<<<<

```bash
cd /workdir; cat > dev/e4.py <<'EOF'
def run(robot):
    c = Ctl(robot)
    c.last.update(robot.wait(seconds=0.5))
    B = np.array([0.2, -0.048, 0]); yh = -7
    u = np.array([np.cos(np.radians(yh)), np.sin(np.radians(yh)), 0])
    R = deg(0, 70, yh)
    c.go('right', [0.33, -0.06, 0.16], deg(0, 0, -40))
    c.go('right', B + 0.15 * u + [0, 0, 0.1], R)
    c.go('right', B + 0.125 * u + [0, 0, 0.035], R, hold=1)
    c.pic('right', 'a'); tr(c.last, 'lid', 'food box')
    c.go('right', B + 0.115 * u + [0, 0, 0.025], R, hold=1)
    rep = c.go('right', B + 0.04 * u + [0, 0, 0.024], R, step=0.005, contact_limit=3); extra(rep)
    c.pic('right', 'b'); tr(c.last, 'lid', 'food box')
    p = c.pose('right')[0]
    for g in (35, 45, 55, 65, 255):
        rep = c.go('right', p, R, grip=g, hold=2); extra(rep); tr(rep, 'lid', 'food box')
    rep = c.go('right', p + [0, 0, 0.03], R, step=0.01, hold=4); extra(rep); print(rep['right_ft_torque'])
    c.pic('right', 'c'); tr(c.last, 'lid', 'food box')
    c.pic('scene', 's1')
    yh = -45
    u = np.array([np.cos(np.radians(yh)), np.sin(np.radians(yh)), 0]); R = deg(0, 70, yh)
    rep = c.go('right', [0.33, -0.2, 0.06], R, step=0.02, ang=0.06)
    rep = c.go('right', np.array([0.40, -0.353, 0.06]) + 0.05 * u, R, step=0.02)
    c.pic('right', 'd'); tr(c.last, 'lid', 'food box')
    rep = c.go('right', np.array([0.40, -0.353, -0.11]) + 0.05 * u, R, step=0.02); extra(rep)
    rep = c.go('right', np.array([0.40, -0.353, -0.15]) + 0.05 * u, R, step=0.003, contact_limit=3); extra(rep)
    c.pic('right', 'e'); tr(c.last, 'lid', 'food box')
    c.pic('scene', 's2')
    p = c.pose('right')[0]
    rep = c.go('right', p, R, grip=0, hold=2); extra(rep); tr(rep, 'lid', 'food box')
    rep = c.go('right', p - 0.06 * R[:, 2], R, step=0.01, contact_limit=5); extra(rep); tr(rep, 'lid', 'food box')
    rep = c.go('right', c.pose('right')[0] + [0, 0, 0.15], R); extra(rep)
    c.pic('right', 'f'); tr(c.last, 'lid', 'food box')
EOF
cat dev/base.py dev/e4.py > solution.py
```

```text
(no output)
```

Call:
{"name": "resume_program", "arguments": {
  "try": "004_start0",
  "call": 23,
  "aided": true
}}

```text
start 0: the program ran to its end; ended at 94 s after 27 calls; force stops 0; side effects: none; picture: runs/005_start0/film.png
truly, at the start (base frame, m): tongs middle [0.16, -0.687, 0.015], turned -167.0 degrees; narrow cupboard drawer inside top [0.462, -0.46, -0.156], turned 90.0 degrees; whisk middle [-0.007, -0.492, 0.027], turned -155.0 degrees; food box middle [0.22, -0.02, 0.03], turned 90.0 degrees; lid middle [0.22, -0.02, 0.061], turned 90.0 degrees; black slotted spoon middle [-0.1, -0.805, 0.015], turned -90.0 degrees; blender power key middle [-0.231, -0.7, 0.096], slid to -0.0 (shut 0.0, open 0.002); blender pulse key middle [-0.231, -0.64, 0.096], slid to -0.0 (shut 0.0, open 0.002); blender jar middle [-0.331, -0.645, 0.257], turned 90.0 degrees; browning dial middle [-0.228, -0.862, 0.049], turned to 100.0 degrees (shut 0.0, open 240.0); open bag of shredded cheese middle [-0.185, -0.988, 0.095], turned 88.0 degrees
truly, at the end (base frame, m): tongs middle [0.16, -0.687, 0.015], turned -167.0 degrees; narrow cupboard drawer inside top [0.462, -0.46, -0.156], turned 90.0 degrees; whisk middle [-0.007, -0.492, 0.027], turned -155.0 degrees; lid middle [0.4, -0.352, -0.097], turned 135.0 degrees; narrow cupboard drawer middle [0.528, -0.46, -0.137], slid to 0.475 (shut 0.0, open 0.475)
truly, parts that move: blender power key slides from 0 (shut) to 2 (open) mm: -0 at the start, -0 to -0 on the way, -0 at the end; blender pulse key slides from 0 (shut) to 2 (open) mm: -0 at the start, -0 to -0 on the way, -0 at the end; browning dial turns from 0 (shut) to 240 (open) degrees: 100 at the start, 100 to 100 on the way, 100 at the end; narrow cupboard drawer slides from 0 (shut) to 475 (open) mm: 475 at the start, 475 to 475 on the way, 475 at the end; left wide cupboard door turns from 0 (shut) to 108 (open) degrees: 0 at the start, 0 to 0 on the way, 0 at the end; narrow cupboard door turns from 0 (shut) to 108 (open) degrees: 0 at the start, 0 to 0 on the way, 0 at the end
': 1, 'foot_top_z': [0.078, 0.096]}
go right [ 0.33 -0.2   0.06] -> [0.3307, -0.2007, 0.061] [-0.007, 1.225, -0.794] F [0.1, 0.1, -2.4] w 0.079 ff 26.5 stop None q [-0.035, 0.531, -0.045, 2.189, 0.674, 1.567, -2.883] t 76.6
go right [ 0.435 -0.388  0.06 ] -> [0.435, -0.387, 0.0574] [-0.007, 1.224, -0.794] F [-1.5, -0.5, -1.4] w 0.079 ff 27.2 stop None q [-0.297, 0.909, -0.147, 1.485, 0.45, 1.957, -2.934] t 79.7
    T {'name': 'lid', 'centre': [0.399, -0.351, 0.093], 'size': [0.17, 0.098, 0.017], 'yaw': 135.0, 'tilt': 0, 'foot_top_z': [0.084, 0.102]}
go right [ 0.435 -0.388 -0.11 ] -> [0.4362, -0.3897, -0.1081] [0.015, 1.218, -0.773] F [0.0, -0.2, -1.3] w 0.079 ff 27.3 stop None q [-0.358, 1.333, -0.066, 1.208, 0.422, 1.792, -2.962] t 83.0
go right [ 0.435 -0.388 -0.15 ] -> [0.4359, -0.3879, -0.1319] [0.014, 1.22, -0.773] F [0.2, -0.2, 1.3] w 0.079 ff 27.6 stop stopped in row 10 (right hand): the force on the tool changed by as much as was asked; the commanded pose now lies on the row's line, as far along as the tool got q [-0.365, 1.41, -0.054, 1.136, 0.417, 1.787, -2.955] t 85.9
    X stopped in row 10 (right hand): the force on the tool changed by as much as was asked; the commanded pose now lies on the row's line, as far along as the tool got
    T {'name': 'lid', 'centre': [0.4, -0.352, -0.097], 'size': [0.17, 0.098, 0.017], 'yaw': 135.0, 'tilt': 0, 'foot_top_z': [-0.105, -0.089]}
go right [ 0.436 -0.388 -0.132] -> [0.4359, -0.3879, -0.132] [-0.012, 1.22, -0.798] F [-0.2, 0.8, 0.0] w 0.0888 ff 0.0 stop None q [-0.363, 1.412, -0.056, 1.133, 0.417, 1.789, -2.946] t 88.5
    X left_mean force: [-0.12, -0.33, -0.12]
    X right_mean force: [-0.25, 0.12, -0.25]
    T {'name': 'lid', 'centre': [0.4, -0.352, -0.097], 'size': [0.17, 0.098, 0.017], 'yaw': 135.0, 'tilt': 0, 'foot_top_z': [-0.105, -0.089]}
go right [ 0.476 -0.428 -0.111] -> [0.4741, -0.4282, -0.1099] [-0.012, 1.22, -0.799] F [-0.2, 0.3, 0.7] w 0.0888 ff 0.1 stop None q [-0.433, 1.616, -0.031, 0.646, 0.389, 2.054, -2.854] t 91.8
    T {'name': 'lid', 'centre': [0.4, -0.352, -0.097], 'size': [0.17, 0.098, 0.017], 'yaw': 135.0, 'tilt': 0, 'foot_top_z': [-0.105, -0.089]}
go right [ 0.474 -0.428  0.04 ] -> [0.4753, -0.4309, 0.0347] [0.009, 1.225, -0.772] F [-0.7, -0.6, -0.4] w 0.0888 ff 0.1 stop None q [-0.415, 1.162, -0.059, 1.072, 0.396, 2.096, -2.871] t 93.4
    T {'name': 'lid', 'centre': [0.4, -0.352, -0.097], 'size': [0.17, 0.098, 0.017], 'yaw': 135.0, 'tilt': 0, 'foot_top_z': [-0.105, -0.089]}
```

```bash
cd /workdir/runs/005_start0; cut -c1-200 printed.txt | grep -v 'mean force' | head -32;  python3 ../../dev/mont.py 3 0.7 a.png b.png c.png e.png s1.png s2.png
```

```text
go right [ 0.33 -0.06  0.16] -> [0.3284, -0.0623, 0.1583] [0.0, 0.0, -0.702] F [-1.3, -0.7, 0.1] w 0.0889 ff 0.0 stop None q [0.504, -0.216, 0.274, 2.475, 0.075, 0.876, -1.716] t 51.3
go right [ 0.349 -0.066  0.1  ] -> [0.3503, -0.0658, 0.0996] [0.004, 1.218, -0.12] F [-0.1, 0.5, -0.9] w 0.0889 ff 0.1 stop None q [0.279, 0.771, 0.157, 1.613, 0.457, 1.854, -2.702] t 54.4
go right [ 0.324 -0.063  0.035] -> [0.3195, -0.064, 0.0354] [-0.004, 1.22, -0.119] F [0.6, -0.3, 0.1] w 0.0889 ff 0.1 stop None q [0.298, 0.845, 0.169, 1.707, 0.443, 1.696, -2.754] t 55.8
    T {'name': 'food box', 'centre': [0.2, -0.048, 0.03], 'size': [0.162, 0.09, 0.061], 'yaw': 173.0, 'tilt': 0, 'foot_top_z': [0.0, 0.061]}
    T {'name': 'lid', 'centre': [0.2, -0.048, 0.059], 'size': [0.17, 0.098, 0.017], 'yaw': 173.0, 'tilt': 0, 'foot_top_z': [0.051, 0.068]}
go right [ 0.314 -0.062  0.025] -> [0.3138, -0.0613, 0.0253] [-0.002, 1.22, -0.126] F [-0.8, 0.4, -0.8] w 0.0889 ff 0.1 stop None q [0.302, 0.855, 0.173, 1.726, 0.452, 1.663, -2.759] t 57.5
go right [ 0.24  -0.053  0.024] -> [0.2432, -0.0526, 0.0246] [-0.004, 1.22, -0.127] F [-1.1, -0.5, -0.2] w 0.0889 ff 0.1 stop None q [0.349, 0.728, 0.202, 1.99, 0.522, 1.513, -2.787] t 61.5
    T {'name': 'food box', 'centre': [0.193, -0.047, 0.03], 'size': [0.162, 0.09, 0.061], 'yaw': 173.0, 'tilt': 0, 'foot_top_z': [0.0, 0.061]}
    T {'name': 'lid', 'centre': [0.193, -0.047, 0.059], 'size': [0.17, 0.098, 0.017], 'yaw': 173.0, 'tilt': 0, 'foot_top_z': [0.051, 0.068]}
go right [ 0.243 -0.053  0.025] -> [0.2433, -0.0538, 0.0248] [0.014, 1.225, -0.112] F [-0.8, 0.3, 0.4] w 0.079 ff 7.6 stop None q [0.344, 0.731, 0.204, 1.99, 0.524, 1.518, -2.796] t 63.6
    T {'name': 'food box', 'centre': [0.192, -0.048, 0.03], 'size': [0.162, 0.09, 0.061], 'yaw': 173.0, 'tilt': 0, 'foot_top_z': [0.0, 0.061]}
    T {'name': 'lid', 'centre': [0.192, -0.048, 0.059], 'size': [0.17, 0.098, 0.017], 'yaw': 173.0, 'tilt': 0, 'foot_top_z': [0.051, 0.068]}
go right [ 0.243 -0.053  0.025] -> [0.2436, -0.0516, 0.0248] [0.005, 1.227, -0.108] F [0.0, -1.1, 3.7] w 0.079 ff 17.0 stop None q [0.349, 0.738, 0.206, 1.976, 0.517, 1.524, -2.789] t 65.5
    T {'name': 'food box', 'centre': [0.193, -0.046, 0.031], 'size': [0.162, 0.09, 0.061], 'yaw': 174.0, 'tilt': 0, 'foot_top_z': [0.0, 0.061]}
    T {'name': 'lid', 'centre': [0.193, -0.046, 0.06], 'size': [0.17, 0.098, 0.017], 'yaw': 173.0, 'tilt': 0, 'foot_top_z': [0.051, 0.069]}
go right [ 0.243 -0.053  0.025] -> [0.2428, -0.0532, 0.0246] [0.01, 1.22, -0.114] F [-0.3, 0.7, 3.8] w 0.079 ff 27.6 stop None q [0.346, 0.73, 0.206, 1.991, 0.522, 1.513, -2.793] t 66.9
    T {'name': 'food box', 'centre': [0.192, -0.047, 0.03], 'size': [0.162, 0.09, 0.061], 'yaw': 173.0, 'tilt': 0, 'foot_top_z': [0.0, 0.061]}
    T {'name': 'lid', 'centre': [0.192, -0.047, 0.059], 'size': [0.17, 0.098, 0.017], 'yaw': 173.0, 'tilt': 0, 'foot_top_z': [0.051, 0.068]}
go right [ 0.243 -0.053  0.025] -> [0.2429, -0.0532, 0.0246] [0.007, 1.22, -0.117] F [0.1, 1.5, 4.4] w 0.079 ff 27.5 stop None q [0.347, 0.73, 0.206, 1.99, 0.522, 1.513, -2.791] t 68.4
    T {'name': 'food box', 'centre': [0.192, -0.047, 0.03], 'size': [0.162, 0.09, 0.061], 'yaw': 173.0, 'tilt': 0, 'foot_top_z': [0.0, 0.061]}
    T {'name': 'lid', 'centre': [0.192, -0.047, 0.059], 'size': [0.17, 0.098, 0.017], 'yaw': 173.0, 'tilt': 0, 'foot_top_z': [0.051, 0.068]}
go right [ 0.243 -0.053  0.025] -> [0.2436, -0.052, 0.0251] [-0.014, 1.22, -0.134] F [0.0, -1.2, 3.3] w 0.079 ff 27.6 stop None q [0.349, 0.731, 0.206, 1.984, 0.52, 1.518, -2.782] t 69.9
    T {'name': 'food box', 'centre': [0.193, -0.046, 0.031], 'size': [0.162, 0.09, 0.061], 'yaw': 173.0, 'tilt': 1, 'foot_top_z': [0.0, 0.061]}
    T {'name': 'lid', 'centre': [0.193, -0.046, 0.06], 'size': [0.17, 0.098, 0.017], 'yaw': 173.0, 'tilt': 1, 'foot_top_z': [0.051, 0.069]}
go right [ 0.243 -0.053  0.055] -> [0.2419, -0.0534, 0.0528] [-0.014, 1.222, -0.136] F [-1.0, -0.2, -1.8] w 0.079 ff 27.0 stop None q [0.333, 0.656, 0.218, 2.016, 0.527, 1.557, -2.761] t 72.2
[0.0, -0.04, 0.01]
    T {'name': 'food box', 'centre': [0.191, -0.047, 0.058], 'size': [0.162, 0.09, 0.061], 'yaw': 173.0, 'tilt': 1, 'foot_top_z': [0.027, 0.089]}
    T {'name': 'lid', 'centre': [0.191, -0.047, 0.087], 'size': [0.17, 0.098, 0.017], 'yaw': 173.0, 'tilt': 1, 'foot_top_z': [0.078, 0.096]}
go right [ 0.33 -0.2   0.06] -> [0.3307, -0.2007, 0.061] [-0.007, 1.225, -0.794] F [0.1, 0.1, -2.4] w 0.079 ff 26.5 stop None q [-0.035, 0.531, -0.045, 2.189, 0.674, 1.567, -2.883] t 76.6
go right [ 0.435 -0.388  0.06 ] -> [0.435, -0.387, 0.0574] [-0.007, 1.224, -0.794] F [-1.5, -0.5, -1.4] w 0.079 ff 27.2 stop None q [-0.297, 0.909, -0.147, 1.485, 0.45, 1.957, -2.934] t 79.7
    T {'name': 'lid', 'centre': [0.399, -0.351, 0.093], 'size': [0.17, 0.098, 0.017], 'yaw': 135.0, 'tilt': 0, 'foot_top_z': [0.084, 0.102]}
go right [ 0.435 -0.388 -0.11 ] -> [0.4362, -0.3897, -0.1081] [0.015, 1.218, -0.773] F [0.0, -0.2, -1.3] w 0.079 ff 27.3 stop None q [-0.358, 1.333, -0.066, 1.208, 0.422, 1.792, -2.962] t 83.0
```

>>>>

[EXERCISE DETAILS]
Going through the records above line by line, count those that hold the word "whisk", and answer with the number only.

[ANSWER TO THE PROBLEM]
2